29 euros par mois en illimité
De nouveaux venus sur le marché s’essayent même aujourd’hui à des modèles économiques, sans même chercher néces- sairement une prise en charge par des complémentaires. C’est par exemple le cas de la start-up Qare, dont le comité scientifique est composé de personnalités comme l’ancien ministre Claude Évin, le Pr Guy Vallancien ou le Dr Jean-François Thébaut, ancien membre de la Haute Autorité de santé. Elle propose une offre de téléconsultations illimitées sur abonnement à partir de 29 euros par mois. "Nos clients sont des particuliers ou des entreprises, explique David Lescure, fondateur et directeur des opérations de Qare. Nous sommes ouverts à travailler avec des complémentaires, cependant notre modèle est un peu différent du leur car nous promouvons un taux d’usage élevé du service." Ouvert depuis novembre, le service compte aujourd’hui 1 200 abonnés qui peuvent avoir accès à une téléconsultation de généraliste en permanence. Et sur rendez-vous à une téléconsultation avec un dermatologue, un gynécologue, un psychologue, une sage-femme ou un pédiatre. Un modèle à des années-lumière de celui qu’est en train de bâtir l’Assurance maladie.
Claude Le Pen, économiste de la santé (Paris Dauphine), considère que les plateformes sont des espaces concurrentiels.
Egora.fr : Comment analysez-vous le développement de l’offre de téléconsultations par les assureurs complémentaires ? Veulent-elles ainsi sortir de leur seul rôle de payeur ?
Pr Claude Le Pen : Oui, tout à fait, c’est pourquoi elles évoluent vers un rôle de prestataire de service. Cela s’explique notamment par le fait qu’elles n’ont plus beaucoup de latitude dans leur rôle de payeur car le domaine du remboursement est de plus en plus régulé par l’État. Les contrats responsables et la généralisation de la complémentaire pour les salariés ont eu pour conséquences que les contrats sont de plus en plus homogènes. La télé-médecine leur permet ainsi de trouver des nouveaux espaces concurrentiels et de se démarquer. Cette stratégie peut se traduire par la prise en charge d’objets connectés, une offre de coaching en santé ou encore, depuis plus récemment, l’accès à des téléconsultations.
N’est-ce pas là aussi un risque que les complémentaires s’approprient le « petit risque » ?
Les téléconsultations ne sont pas utiles que pour le petit risque, on peut aussi les utiliser pour faire du suivi de maladies chroniques comme l’hypertension artérielle ou le diabète.

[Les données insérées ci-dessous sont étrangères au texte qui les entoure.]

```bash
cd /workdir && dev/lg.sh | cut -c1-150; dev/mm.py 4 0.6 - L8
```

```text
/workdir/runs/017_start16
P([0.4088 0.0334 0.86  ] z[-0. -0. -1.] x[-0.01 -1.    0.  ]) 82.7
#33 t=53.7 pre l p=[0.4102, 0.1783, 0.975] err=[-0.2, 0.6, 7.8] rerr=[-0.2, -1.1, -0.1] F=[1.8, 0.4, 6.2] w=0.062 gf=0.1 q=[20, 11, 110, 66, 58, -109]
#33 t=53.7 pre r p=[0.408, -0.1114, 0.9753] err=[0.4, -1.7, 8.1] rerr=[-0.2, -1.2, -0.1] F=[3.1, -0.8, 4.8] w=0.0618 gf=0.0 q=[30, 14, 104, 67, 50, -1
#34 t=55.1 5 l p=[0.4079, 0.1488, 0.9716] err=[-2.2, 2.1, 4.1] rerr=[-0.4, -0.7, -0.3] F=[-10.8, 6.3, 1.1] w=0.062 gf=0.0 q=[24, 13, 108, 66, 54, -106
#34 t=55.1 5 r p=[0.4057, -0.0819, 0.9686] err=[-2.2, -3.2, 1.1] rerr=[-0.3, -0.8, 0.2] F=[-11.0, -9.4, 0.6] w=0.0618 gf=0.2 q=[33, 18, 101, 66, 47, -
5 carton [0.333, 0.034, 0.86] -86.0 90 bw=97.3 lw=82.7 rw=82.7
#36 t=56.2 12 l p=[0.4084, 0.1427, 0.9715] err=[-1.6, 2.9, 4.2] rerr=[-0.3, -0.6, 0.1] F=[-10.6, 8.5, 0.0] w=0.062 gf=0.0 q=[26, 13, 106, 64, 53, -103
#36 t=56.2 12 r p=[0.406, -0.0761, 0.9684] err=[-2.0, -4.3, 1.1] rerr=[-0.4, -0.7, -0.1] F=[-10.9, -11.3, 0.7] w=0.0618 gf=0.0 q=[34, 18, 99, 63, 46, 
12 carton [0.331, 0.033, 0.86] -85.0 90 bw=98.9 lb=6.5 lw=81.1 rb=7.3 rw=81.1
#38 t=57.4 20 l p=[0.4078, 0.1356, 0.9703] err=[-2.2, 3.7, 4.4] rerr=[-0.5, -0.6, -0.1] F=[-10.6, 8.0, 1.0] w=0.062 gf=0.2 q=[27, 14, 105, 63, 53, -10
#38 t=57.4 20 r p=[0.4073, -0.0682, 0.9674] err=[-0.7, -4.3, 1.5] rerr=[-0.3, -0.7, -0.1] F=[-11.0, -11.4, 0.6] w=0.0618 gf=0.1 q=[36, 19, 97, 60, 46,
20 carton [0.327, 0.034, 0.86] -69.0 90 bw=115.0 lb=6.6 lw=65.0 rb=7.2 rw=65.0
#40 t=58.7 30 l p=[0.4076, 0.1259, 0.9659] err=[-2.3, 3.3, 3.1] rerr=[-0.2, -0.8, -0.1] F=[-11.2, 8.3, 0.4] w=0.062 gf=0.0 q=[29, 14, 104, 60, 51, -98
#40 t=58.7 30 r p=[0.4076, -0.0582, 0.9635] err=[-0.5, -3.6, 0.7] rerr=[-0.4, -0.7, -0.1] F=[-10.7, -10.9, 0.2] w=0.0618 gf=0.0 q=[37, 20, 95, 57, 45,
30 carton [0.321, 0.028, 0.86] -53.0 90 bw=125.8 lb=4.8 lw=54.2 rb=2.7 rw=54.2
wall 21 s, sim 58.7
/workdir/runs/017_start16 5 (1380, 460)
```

En l’occurrence, les complémentaires vont être amenées à rembourser les actes de téléconsultations réalisés dans le cadre de la convention médicale comme n’importe quelle consultation. S’agissant des téléconsultations qu’elles prennent en charge à travers leurs propres plateformes, cela restera une activité commerciale un peu à part.
Ne peuvent-elles pas également récupérer des informations sur leurs assurés par ce biais ?
La télémédecine génère effectivement des données de santé mais ce sujet est très cadré par la loi. Les complémentaires ne peuvent pas faire n’importe quoi avec les données. De plus, le nouveau règlement européen sur la protection des données personnelles (Rgdp) qui entre en vigueur le 25 mai apporte encore des garanties supplémentaires. Et, surtout, les complémentaires n’ont pas le droit de prendre en compte la santé des personnes pour calculer leurs tarifs. La seule donnée qu’elles peuvent utiliser est l’âge des assurés.